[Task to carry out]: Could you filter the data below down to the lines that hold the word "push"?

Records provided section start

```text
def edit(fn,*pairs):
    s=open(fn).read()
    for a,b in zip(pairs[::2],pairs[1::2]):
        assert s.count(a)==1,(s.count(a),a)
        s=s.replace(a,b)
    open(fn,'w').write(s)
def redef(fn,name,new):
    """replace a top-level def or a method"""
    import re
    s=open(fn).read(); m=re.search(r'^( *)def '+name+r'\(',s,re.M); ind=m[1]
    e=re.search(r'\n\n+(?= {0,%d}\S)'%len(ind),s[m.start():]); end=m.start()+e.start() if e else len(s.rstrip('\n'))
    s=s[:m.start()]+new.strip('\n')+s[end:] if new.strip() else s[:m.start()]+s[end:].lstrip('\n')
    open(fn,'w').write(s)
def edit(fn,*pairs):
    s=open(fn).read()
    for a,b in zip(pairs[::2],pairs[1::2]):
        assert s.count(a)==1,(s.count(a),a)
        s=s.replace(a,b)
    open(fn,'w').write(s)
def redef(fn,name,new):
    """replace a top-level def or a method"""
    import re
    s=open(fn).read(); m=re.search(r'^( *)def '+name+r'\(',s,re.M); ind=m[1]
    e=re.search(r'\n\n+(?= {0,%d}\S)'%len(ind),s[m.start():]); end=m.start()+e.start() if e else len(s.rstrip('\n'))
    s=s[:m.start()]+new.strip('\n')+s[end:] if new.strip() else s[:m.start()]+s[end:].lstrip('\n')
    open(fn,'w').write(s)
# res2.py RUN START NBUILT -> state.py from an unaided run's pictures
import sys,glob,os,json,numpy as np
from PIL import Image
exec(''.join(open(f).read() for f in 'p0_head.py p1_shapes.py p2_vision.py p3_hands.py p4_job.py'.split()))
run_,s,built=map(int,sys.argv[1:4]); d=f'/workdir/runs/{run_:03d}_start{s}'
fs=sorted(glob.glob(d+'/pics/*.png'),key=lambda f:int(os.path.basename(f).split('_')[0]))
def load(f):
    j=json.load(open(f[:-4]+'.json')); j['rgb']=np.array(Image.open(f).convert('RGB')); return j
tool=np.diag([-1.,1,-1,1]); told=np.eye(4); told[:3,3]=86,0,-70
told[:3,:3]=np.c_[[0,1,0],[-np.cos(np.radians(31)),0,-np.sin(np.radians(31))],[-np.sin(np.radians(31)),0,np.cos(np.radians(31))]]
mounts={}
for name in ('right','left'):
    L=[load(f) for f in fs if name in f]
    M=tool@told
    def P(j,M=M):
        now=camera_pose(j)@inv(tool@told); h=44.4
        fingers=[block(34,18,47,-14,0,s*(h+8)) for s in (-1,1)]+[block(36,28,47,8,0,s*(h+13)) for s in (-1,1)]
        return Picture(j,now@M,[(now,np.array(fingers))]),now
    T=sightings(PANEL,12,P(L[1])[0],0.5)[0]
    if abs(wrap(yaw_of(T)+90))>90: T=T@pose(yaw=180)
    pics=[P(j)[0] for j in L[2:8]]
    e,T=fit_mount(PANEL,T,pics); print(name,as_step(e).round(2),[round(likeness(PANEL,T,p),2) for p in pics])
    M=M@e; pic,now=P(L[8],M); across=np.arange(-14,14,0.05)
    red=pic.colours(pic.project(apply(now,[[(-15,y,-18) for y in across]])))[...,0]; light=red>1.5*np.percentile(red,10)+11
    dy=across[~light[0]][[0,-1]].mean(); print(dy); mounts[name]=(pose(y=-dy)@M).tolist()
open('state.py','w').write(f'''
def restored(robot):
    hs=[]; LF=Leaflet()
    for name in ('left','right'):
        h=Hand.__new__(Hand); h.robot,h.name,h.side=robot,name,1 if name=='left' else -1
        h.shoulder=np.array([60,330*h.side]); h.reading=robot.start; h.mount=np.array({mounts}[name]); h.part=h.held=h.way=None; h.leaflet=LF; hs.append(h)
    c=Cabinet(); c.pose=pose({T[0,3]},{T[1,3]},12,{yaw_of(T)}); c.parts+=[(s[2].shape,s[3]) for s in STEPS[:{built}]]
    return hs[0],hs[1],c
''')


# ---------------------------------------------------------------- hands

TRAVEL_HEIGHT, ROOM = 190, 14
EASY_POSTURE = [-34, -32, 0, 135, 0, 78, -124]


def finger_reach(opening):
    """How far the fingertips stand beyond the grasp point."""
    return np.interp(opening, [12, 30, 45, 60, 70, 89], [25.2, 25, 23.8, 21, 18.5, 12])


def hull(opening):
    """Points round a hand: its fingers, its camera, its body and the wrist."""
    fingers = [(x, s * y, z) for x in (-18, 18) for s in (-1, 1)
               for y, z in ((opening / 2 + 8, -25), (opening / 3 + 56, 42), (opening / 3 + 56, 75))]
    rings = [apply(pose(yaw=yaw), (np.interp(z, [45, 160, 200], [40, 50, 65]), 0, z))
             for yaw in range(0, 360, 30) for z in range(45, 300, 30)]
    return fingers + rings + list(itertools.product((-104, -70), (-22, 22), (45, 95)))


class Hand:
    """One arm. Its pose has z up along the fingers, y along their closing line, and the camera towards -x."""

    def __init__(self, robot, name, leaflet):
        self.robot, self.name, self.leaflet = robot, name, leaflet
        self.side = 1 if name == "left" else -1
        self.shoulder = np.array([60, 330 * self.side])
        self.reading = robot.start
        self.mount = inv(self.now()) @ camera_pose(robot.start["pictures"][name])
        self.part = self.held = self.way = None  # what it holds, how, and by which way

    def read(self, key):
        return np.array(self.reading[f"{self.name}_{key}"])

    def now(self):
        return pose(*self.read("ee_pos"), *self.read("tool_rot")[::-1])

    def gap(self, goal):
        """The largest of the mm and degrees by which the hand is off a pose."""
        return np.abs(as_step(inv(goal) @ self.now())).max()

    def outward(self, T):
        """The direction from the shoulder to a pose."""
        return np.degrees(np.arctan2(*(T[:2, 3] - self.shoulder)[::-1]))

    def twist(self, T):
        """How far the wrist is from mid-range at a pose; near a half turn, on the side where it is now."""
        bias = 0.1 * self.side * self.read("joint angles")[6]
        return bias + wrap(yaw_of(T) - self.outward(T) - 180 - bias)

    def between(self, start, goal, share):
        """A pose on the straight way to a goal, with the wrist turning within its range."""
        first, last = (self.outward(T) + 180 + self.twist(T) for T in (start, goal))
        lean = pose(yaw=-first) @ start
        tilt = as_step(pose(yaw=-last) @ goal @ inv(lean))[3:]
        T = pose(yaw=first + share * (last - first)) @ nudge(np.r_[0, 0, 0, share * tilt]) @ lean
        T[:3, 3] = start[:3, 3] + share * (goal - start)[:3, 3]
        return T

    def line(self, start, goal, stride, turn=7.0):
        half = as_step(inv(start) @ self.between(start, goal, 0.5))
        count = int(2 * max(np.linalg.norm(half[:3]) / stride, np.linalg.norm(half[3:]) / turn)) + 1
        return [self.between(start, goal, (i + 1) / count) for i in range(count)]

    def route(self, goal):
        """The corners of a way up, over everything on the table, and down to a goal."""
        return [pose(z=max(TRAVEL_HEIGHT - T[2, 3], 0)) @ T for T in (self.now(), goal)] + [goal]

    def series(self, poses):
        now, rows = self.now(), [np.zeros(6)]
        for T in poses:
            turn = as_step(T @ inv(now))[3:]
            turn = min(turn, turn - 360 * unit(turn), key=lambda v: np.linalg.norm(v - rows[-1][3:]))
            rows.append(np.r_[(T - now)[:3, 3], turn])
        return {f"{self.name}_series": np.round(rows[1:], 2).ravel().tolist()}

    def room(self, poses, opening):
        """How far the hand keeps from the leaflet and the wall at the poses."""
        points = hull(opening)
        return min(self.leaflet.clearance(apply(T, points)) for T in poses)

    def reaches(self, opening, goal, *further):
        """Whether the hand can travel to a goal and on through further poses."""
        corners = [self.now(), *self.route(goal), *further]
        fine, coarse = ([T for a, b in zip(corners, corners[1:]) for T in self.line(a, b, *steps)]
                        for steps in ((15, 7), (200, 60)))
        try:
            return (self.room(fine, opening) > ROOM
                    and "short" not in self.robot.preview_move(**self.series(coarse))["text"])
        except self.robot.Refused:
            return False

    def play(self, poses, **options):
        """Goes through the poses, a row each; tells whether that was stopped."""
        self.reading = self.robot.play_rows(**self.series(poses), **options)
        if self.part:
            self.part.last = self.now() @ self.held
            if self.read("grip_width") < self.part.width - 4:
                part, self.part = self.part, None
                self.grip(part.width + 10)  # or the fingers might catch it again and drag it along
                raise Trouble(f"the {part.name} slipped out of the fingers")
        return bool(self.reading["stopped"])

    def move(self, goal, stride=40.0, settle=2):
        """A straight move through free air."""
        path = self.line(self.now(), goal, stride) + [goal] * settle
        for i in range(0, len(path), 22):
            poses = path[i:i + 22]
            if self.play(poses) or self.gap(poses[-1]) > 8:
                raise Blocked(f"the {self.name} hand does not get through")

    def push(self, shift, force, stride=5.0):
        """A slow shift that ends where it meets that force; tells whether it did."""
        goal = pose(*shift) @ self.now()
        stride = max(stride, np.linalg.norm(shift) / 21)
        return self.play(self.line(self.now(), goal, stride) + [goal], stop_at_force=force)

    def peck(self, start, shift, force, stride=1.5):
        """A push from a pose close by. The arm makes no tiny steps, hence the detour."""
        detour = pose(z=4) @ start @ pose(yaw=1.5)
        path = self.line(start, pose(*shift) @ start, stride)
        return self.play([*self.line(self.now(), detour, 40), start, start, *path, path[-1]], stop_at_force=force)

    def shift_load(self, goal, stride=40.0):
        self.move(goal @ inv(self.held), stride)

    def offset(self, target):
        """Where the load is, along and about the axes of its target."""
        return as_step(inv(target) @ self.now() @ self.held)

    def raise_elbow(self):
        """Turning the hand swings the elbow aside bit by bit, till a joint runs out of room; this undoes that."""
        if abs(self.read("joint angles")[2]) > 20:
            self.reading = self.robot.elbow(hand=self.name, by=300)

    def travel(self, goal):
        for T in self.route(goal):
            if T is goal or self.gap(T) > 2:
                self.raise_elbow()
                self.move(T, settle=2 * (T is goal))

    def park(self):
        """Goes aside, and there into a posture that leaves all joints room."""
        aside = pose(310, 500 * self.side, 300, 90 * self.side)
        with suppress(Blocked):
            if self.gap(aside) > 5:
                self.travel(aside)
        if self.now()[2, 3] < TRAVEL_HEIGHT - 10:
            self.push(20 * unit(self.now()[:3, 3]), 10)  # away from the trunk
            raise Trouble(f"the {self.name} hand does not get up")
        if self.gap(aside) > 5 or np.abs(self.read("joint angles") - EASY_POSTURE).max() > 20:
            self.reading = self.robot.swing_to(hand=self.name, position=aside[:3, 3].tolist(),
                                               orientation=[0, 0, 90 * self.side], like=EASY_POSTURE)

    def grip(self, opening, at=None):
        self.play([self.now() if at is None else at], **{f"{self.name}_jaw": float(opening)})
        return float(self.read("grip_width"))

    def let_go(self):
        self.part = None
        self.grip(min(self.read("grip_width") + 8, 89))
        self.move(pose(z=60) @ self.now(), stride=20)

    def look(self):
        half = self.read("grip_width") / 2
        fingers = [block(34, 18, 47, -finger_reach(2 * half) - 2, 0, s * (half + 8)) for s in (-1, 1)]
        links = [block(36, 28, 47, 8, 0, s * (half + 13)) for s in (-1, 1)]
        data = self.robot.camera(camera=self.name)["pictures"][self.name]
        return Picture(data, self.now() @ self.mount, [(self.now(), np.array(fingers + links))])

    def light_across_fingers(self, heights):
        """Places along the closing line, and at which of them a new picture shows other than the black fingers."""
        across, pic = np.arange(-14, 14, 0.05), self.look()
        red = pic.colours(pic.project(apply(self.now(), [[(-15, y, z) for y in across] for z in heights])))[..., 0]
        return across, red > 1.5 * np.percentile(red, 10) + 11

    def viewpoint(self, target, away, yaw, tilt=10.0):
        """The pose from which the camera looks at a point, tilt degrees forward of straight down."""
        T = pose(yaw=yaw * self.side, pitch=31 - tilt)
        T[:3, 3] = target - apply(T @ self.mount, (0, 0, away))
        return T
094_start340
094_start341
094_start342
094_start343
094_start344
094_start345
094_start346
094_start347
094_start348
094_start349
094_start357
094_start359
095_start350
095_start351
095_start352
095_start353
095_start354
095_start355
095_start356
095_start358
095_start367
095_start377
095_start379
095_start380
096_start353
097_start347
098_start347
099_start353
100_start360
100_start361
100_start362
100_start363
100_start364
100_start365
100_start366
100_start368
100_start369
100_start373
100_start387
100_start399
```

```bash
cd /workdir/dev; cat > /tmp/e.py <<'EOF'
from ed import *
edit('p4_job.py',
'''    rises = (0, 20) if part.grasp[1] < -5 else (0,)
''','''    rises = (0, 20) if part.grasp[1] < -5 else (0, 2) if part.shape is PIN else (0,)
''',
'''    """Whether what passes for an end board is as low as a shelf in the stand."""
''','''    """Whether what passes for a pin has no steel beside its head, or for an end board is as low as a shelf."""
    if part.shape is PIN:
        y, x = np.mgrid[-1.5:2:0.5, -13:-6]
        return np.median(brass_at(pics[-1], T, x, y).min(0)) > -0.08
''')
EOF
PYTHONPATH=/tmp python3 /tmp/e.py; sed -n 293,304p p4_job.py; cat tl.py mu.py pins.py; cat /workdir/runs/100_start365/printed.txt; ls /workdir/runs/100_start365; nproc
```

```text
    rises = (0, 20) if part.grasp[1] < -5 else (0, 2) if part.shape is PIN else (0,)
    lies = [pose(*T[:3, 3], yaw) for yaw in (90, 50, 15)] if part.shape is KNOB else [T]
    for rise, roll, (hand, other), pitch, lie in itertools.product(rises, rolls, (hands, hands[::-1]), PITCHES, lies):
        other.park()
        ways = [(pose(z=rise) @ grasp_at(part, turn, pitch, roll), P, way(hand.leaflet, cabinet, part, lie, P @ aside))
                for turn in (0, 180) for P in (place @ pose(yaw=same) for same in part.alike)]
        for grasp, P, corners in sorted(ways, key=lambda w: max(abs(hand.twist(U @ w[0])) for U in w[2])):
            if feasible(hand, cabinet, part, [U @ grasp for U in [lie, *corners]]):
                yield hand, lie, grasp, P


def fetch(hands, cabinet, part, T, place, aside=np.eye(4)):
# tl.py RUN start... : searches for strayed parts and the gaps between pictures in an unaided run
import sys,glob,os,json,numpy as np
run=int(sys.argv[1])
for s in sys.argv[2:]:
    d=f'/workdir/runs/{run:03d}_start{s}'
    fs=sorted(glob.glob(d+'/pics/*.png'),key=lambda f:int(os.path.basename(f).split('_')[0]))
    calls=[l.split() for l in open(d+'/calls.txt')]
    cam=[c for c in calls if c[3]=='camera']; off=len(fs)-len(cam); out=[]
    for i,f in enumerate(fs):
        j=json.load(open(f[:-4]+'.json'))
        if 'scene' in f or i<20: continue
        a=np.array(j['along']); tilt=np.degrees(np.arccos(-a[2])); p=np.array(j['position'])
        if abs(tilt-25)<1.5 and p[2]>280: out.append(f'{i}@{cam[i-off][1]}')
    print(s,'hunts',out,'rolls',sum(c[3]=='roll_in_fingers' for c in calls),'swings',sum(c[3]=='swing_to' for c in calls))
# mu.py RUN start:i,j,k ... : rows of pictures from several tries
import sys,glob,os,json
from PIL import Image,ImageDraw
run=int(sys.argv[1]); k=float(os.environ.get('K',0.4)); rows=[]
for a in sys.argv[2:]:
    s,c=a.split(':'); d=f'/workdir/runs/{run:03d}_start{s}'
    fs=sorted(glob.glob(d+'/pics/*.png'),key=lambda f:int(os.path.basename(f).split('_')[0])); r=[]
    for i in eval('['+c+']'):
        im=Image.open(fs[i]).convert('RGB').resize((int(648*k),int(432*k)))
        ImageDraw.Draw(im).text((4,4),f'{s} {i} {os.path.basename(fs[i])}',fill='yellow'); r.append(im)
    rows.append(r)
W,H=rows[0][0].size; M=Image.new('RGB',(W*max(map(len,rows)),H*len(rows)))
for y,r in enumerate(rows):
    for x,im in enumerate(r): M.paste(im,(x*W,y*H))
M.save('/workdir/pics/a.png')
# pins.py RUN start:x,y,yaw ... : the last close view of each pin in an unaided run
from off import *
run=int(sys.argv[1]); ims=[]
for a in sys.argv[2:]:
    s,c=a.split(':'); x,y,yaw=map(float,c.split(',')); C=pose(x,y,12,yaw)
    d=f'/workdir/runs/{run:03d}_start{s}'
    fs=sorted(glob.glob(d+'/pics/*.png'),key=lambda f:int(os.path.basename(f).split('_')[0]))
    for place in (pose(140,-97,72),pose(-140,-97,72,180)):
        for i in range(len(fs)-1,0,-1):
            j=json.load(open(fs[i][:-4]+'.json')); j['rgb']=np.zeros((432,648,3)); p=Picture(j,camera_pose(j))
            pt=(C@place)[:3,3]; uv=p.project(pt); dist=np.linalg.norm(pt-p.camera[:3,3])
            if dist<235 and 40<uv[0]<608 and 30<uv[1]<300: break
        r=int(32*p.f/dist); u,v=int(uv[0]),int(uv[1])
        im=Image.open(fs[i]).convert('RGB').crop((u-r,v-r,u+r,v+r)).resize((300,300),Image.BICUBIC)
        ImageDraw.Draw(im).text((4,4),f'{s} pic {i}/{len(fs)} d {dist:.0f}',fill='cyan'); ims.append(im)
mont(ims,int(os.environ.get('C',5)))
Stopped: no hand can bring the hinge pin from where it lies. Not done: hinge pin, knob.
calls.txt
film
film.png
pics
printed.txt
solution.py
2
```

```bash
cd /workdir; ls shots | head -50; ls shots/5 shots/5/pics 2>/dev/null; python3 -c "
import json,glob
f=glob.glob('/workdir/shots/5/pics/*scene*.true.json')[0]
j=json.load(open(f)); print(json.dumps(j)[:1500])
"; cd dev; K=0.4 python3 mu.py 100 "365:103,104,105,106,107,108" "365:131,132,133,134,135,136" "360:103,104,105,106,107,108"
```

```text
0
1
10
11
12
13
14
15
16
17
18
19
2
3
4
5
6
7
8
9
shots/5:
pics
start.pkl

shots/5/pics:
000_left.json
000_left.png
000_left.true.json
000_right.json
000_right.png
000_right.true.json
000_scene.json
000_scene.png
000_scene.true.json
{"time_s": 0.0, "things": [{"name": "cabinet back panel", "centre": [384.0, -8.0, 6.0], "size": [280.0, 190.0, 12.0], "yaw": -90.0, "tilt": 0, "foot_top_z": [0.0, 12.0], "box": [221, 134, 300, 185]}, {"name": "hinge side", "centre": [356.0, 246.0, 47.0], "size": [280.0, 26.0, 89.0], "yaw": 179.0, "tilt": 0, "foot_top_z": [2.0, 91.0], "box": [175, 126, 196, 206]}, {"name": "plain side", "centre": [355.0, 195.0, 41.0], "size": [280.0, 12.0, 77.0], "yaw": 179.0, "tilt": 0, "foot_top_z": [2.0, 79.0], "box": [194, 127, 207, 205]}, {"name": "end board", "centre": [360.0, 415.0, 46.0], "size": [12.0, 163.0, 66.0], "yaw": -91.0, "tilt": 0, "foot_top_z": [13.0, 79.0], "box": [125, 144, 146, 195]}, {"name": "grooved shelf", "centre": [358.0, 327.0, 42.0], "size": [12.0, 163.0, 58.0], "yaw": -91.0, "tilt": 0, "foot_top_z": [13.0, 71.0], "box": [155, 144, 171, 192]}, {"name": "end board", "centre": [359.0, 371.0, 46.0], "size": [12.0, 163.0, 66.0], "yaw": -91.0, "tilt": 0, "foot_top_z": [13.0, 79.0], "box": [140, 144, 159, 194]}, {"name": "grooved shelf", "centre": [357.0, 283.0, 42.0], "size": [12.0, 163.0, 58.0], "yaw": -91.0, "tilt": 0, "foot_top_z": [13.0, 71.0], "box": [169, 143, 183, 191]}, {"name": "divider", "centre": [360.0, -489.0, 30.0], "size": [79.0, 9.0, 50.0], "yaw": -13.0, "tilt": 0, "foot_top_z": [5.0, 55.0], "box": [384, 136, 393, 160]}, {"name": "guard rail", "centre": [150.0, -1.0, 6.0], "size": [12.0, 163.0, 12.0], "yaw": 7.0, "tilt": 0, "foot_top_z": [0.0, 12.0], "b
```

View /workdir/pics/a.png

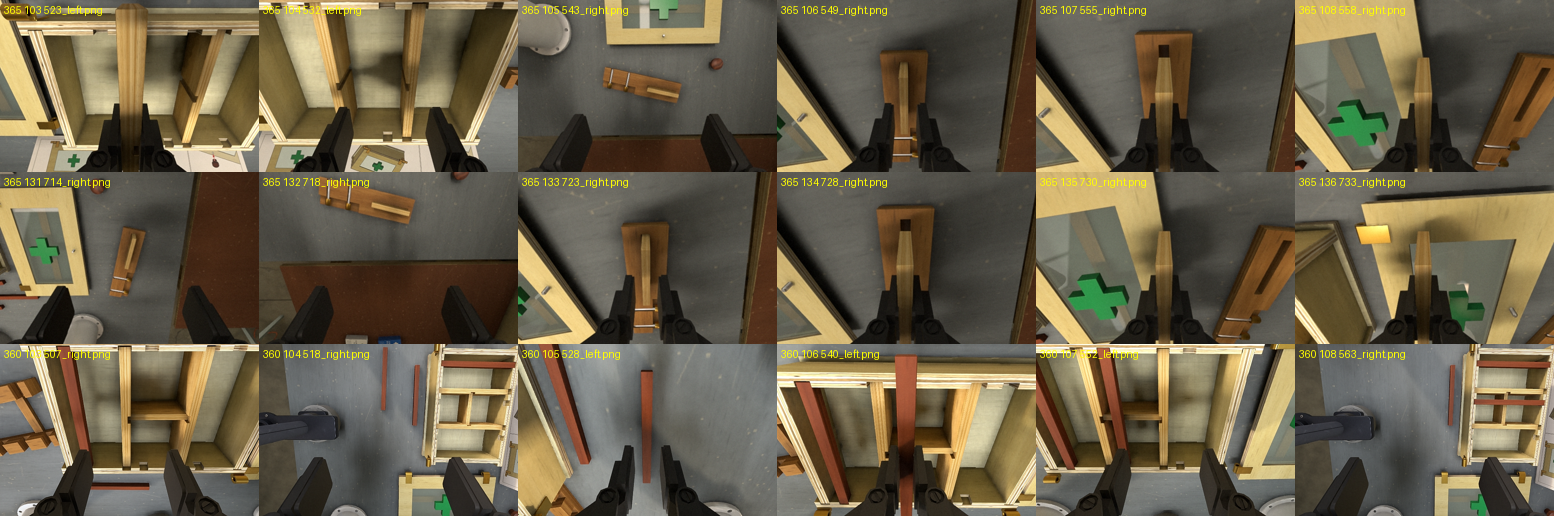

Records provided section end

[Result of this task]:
    def push(self, shift, force, stride=5.0):
        """A push from a pose close by. The arm makes no tiny steps, hence the detour."""
            self.push(20 * unit(self.now()[:3, 3]), 10)  # away from the trunk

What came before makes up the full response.